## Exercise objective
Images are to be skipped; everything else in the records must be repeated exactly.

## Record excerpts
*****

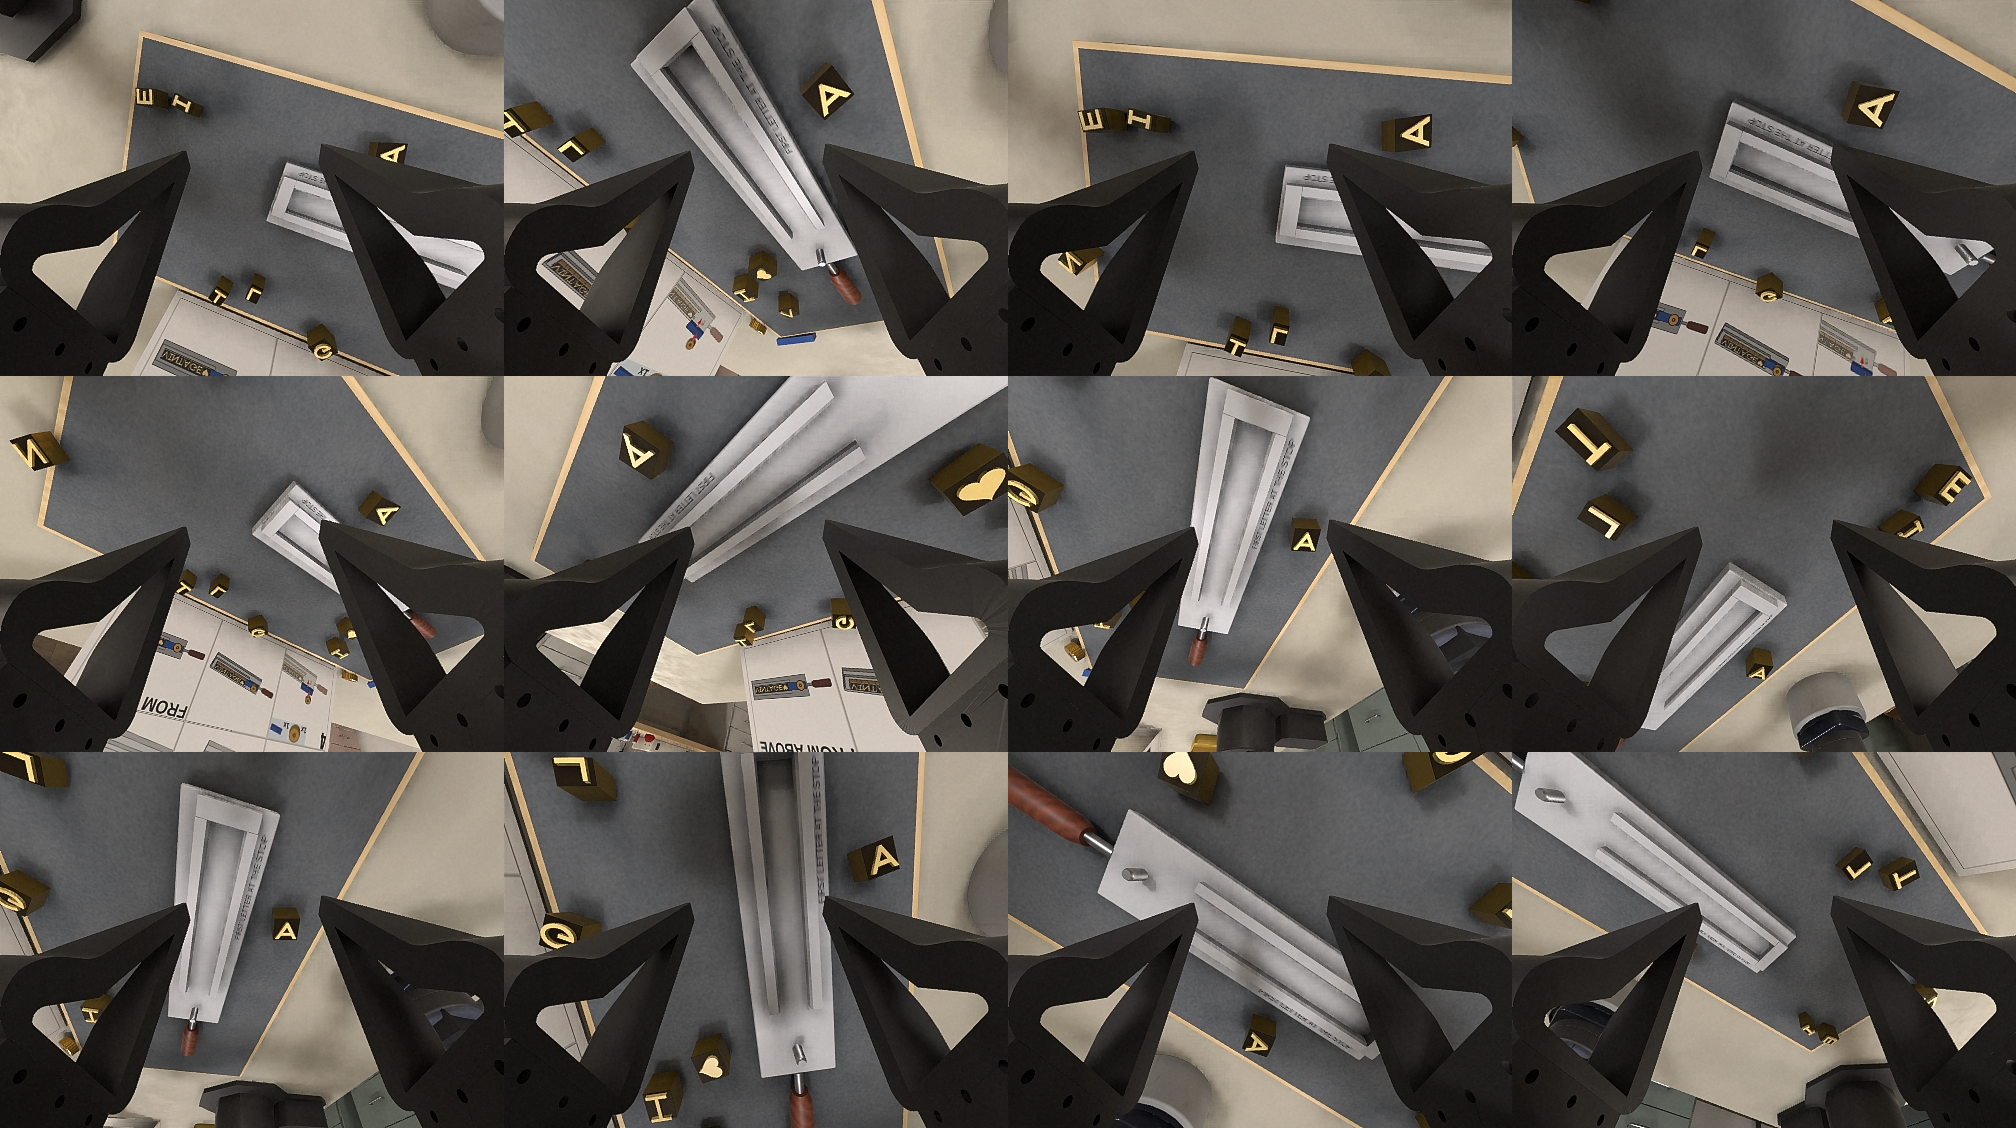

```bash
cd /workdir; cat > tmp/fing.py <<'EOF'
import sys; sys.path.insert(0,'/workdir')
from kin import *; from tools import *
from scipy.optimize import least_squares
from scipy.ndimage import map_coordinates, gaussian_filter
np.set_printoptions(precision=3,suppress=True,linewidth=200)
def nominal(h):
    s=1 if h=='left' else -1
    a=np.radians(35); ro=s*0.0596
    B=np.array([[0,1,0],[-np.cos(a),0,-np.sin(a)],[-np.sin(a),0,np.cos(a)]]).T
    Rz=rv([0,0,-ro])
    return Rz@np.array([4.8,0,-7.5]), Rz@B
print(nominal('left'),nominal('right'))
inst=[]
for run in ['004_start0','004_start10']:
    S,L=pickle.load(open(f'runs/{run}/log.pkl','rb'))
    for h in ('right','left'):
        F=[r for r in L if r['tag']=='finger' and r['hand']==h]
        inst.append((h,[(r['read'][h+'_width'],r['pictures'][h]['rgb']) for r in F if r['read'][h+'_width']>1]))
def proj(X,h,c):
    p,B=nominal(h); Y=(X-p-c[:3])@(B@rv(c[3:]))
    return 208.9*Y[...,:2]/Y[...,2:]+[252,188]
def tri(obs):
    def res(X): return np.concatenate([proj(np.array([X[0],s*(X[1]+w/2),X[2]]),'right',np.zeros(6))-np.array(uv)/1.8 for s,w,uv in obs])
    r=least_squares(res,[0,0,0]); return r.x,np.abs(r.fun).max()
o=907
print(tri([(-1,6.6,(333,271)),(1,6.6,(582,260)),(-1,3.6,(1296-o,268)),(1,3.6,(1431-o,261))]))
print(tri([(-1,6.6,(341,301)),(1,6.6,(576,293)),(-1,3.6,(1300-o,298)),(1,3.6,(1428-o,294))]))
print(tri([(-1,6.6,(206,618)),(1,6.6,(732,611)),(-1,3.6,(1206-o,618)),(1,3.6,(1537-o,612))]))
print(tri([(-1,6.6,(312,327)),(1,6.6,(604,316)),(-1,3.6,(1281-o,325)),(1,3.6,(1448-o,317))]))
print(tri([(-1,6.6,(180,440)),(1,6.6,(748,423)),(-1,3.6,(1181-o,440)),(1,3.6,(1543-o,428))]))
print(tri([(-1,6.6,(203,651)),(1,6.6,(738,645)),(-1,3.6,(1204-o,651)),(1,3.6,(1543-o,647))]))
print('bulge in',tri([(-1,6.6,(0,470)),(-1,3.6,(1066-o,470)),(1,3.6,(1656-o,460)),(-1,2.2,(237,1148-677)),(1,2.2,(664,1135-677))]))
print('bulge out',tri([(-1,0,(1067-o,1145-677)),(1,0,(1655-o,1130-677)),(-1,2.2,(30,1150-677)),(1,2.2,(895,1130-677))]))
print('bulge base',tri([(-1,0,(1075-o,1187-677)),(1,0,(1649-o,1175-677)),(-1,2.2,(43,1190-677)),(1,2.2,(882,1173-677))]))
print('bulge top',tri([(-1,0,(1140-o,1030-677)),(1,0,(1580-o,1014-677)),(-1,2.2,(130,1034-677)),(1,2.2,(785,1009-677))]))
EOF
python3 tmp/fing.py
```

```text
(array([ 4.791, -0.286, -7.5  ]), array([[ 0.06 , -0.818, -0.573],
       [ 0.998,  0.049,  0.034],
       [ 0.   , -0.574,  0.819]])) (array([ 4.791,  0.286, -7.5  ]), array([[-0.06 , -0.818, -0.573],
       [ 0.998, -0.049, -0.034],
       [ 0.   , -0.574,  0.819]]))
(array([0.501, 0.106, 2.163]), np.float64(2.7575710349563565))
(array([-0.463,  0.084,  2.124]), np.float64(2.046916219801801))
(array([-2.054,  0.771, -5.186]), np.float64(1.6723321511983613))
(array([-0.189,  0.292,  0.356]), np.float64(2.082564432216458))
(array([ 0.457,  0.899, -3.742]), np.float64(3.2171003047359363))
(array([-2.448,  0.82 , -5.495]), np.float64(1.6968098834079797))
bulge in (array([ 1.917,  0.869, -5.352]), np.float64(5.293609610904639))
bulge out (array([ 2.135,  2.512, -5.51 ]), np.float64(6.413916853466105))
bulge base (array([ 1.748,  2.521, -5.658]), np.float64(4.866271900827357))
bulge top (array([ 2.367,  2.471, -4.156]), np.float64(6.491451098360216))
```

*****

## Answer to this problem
```bash
cd /workdir; cat > tmp/fing.py <<'EOF'
import sys; sys.path.insert(0,'/workdir')
from kin import *; from tools import *
from scipy.optimize import least_squares
from scipy.ndimage import map_coordinates, gaussian_filter
np.set_printoptions(precision=3,suppress=True,linewidth=200)
def nominal(h):
    s=1 if h=='left' else -1
    a=np.radians(35); ro=s*0.0596
    B=np.array([[0,1,0],[-np.cos(a),0,-np.sin(a)],[-np.sin(a),0,np.cos(a)]]).T
    Rz=rv([0,0,-ro])
    return Rz@np.array([4.8,0,-7.5]), Rz@B
print(nominal('left'),nominal('right'))
inst=[]
for run in ['004_start0','004_start10']:
    S,L=pickle.load(open(f'runs/{run}/log.pkl','rb'))
    for h in ('right','left'):
        F=[r for r in L if r['tag']=='finger' and r['hand']==h]
        inst.append((h,[(r['read'][h+'_width'],r['pictures'][h]['rgb']) for r in F if r['read'][h+'_width']>1]))
def proj(X,h,c):
    p,B=nominal(h); Y=(X-p-c[:3])@(B@rv(c[3:]))
    return 208.9*Y[...,:2]/Y[...,2:]+[252,188]
def tri(obs):
    def res(X): return np.concatenate([proj(np.array([X[0],s*(X[1]+w/2),X[2]]),'right',np.zeros(6))-np.array(uv)/1.8 for s,w,uv in obs])
    r=least_squares(res,[0,0,0]); return r.x,np.abs(r.fun).max()
o=907
print(tri([(-1,6.6,(333,271)),(1,6.6,(582,260)),(-1,3.6,(1296-o,268)),(1,3.6,(1431-o,261))]))
print(tri([(-1,6.6,(341,301)),(1,6.6,(576,293)),(-1,3.6,(1300-o,298)),(1,3.6,(1428-o,294))]))
print(tri([(-1,6.6,(206,618)),(1,6.6,(732,611)),(-1,3.6,(1206-o,618)),(1,3.6,(1537-o,612))]))
print(tri([(-1,6.6,(312,327)),(1,6.6,(604,316)),(-1,3.6,(1281-o,325)),(1,3.6,(1448-o,317))]))
print(tri([(-1,6.6,(180,440)),(1,6.6,(748,423)),(-1,3.6,(1181-o,440)),(1,3.6,(1543-o,428))]))
print(tri([(-1,6.6,(203,651)),(1,6.6,(738,645)),(-1,3.6,(1204-o,651)),(1,3.6,(1543-o,647))]))
print('bulge in',tri([(-1,6.6,(0,470)),(-1,3.6,(1066-o,470)),(1,3.6,(1656-o,460)),(-1,2.2,(237,1148-677)),(1,2.2,(664,1135-677))]))
print('bulge out',tri([(-1,0,(1067-o,1145-677)),(1,0,(1655-o,1130-677)),(-1,2.2,(30,1150-677)),(1,2.2,(895,1130-677))]))
print('bulge base',tri([(-1,0,(1075-o,1187-677)),(1,0,(1649-o,1175-677)),(-1,2.2,(43,1190-677)),(1,2.2,(882,1173-677))]))
print('bulge top',tri([(-1,0,(1140-o,1030-677)),(1,0,(1580-o,1014-677)),(-1,2.2,(130,1034-677)),(1,2.2,(785,1009-677))]))
EOF
python3 tmp/fing.py
```

```text
(array([ 4.791, -0.286, -7.5  ]), array([[ 0.06 , -0.818, -0.573],
       [ 0.998,  0.049,  0.034],
       [ 0.   , -0.574,  0.819]])) (array([ 4.791,  0.286, -7.5  ]), array([[-0.06 , -0.818, -0.573],
       [ 0.998, -0.049, -0.034],
       [ 0.   , -0.574,  0.819]]))
(array([0.501, 0.106, 2.163]), np.float64(2.7575710349563565))
(array([-0.463,  0.084,  2.124]), np.float64(2.046916219801801))
(array([-2.054,  0.771, -5.186]), np.float64(1.6723321511983613))
(array([-0.189,  0.292,  0.356]), np.float64(2.082564432216458))
(array([ 0.457,  0.899, -3.742]), np.float64(3.2171003047359363))
(array([-2.448,  0.82 , -5.495]), np.float64(1.6968098834079797))
bulge in (array([ 1.917,  0.869, -5.352]), np.float64(5.293609610904639))
bulge out (array([ 2.135,  2.512, -5.51 ]), np.float64(6.413916853466105))
bulge base (array([ 1.748,  2.521, -5.658]), np.float64(4.866271900827357))
bulge top (array([ 2.367,  2.471, -4.156]), np.float64(6.491451098360216))
```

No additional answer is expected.